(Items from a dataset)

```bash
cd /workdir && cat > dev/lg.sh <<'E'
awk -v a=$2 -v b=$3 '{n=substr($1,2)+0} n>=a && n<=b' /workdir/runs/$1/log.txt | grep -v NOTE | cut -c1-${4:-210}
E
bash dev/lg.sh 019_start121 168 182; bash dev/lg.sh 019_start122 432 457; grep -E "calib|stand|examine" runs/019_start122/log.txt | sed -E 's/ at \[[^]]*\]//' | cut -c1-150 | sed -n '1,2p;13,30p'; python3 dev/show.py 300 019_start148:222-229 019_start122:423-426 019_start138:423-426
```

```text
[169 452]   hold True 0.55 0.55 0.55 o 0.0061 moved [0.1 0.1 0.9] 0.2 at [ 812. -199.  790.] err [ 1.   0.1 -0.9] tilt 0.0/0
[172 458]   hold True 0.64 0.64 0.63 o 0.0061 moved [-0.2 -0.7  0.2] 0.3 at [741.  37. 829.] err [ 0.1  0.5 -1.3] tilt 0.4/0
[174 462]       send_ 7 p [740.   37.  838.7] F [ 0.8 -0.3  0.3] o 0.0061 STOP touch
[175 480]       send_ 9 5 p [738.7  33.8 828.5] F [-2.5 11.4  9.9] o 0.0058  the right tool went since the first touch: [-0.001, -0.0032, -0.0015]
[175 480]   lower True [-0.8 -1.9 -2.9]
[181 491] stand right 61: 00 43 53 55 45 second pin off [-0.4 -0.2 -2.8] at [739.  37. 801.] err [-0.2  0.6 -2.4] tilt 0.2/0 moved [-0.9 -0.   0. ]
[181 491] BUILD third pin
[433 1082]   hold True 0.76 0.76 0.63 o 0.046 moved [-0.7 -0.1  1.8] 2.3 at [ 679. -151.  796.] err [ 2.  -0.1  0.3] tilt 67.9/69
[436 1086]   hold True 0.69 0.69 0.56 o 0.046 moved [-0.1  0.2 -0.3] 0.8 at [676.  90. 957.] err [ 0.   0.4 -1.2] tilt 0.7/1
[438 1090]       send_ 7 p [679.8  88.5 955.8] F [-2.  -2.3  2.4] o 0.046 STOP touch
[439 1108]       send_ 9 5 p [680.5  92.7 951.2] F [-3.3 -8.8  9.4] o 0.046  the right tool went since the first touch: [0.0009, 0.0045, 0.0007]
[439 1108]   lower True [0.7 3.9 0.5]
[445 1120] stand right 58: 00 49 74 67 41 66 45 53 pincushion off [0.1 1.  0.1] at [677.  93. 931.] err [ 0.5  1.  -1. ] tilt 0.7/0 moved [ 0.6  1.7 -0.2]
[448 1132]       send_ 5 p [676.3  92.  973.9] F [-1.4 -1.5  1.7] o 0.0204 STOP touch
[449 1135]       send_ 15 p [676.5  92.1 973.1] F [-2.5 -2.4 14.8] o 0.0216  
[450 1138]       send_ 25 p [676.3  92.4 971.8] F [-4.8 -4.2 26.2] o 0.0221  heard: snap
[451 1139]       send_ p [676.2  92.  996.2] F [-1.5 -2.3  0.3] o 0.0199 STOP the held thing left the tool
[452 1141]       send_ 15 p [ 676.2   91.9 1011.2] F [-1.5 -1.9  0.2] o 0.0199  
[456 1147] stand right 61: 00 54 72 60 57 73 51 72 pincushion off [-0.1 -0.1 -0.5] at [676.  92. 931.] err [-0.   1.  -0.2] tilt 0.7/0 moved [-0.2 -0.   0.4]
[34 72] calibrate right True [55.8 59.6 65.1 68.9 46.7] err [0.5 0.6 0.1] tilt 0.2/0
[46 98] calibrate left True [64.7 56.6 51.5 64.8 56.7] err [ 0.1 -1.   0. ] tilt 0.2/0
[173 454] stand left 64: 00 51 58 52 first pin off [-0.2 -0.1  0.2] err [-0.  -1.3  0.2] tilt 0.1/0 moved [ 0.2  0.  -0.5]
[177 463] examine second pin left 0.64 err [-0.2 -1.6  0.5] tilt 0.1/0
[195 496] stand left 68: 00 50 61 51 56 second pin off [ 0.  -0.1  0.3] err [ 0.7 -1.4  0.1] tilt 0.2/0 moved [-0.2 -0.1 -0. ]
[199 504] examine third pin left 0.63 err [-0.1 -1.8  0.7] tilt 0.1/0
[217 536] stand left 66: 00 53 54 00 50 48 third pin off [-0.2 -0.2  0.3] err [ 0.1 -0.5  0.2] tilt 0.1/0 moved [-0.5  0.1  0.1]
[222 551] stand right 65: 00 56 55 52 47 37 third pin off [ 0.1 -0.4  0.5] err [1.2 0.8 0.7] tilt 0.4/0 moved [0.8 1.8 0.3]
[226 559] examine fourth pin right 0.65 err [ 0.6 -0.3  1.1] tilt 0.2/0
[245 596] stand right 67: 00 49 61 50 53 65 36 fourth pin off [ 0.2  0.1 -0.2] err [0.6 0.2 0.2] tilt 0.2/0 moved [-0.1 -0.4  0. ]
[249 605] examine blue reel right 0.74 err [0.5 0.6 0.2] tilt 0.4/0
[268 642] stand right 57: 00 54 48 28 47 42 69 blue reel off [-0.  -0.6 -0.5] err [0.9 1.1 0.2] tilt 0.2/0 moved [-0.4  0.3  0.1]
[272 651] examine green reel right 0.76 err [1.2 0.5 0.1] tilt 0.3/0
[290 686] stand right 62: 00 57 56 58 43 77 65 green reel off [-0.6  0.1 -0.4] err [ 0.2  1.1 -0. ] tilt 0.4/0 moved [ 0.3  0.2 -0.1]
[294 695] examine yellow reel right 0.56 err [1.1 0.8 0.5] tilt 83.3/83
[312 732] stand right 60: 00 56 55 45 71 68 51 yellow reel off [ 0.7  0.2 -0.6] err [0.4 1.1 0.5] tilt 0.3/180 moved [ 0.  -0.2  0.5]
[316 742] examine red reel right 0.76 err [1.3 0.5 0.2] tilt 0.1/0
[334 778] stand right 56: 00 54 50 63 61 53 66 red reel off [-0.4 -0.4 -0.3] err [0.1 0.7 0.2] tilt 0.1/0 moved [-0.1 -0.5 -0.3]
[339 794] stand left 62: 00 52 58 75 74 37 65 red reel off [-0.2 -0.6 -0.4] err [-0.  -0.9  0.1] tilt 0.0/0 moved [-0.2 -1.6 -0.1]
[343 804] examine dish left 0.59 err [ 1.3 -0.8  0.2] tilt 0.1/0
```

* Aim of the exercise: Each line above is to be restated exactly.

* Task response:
```bash
cd /workdir && cat > dev/lg.sh <<'E'
awk -v a=$2 -v b=$3 '{n=substr($1,2)+0} n>=a && n<=b' /workdir/runs/$1/log.txt | grep -v NOTE | cut -c1-${4:-210}
E
bash dev/lg.sh 019_start121 168 182; bash dev/lg.sh 019_start122 432 457; grep -E "calib|stand|examine" runs/019_start122/log.txt | sed -E 's/ at \[[^]]*\]//' | cut -c1-150 | sed -n '1,2p;13,30p'; python3 dev/show.py 300 019_start148:222-229 019_start122:423-426 019_start138:423-426
```

```text
[169 452]   hold True 0.55 0.55 0.55 o 0.0061 moved [0.1 0.1 0.9] 0.2 at [ 812. -199.  790.] err [ 1.   0.1 -0.9] tilt 0.0/0
[172 458]   hold True 0.64 0.64 0.63 o 0.0061 moved [-0.2 -0.7  0.2] 0.3 at [741.  37. 829.] err [ 0.1  0.5 -1.3] tilt 0.4/0
[174 462]       send_ 7 p [740.   37.  838.7] F [ 0.8 -0.3  0.3] o 0.0061 STOP touch
[175 480]       send_ 9 5 p [738.7  33.8 828.5] F [-2.5 11.4  9.9] o 0.0058  the right tool went since the first touch: [-0.001, -0.0032, -0.0015]
[175 480]   lower True [-0.8 -1.9 -2.9]
[181 491] stand right 61: 00 43 53 55 45 second pin off [-0.4 -0.2 -2.8] at [739.  37. 801.] err [-0.2  0.6 -2.4] tilt 0.2/0 moved [-0.9 -0.   0. ]
[181 491] BUILD third pin
[433 1082]   hold True 0.76 0.76 0.63 o 0.046 moved [-0.7 -0.1  1.8] 2.3 at [ 679. -151.  796.] err [ 2.  -0.1  0.3] tilt 67.9/69
[436 1086]   hold True 0.69 0.69 0.56 o 0.046 moved [-0.1  0.2 -0.3] 0.8 at [676.  90. 957.] err [ 0.   0.4 -1.2] tilt 0.7/1
[438 1090]       send_ 7 p [679.8  88.5 955.8] F [-2.  -2.3  2.4] o 0.046 STOP touch
[439 1108]       send_ 9 5 p [680.5  92.7 951.2] F [-3.3 -8.8  9.4] o 0.046  the right tool went since the first touch: [0.0009, 0.0045, 0.0007]
[439 1108]   lower True [0.7 3.9 0.5]
[445 1120] stand right 58: 00 49 74 67 41 66 45 53 pincushion off [0.1 1.  0.1] at [677.  93. 931.] err [ 0.5  1.  -1. ] tilt 0.7/0 moved [ 0.6  1.7 -0.2]
[448 1132]       send_ 5 p [676.3  92.  973.9] F [-1.4 -1.5  1.7] o 0.0204 STOP touch
[449 1135]       send_ 15 p [676.5  92.1 973.1] F [-2.5 -2.4 14.8] o 0.0216  
[450 1138]       send_ 25 p [676.3  92.4 971.8] F [-4.8 -4.2 26.2] o 0.0221  heard: snap
[451 1139]       send_ p [676.2  92.  996.2] F [-1.5 -2.3  0.3] o 0.0199 STOP the held thing left the tool
[452 1141]       send_ 15 p [ 676.2   91.9 1011.2] F [-1.5 -1.9  0.2] o 0.0199  
[456 1147] stand right 61: 00 54 72 60 57 73 51 72 pincushion off [-0.1 -0.1 -0.5] at [676.  92. 931.] err [-0.   1.  -0.2] tilt 0.7/0 moved [-0.2 -0.   0.4]
[34 72] calibrate right True [55.8 59.6 65.1 68.9 46.7] err [0.5 0.6 0.1] tilt 0.2/0
[46 98] calibrate left True [64.7 56.6 51.5 64.8 56.7] err [ 0.1 -1.   0. ] tilt 0.2/0
[173 454] stand left 64: 00 51 58 52 first pin off [-0.2 -0.1  0.2] err [-0.  -1.3  0.2] tilt 0.1/0 moved [ 0.2  0.  -0.5]
[177 463] examine second pin left 0.64 err [-0.2 -1.6  0.5] tilt 0.1/0
[195 496] stand left 68: 00 50 61 51 56 second pin off [ 0.  -0.1  0.3] err [ 0.7 -1.4  0.1] tilt 0.2/0 moved [-0.2 -0.1 -0. ]
[199 504] examine third pin left 0.63 err [-0.1 -1.8  0.7] tilt 0.1/0
[217 536] stand left 66: 00 53 54 00 50 48 third pin off [-0.2 -0.2  0.3] err [ 0.1 -0.5  0.2] tilt 0.1/0 moved [-0.5  0.1  0.1]
[222 551] stand right 65: 00 56 55 52 47 37 third pin off [ 0.1 -0.4  0.5] err [1.2 0.8 0.7] tilt 0.4/0 moved [0.8 1.8 0.3]
[226 559] examine fourth pin right 0.65 err [ 0.6 -0.3  1.1] tilt 0.2/0
[245 596] stand right 67: 00 49 61 50 53 65 36 fourth pin off [ 0.2  0.1 -0.2] err [0.6 0.2 0.2] tilt 0.2/0 moved [-0.1 -0.4  0. ]
[249 605] examine blue reel right 0.74 err [0.5 0.6 0.2] tilt 0.4/0
[268 642] stand right 57: 00 54 48 28 47 42 69 blue reel off [-0.  -0.6 -0.5] err [0.9 1.1 0.2] tilt 0.2/0 moved [-0.4  0.3  0.1]
[272 651] examine green reel right 0.76 err [1.2 0.5 0.1] tilt 0.3/0
[290 686] stand right 62: 00 57 56 58 43 77 65 green reel off [-0.6  0.1 -0.4] err [ 0.2  1.1 -0. ] tilt 0.4/0 moved [ 0.3  0.2 -0.1]
[294 695] examine yellow reel right 0.56 err [1.1 0.8 0.5] tilt 83.3/83
[312 732] stand right 60: 00 56 55 45 71 68 51 yellow reel off [ 0.7  0.2 -0.6] err [0.4 1.1 0.5] tilt 0.3/180 moved [ 0.  -0.2  0.5]
[316 742] examine red reel right 0.76 err [1.3 0.5 0.2] tilt 0.1/0
[334 778] stand right 56: 00 54 50 63 61 53 66 red reel off [-0.4 -0.4 -0.3] err [0.1 0.7 0.2] tilt 0.1/0 moved [-0.1 -0.5 -0.3]
[339 794] stand left 62: 00 52 58 75 74 37 65 red reel off [-0.2 -0.6 -0.4] err [-0.  -0.9  0.1] tilt 0.0/0 moved [-0.2 -1.6 -0.1]
[343 804] examine dish left 0.59 err [ 1.3 -0.8  0.2] tilt 0.1/0
```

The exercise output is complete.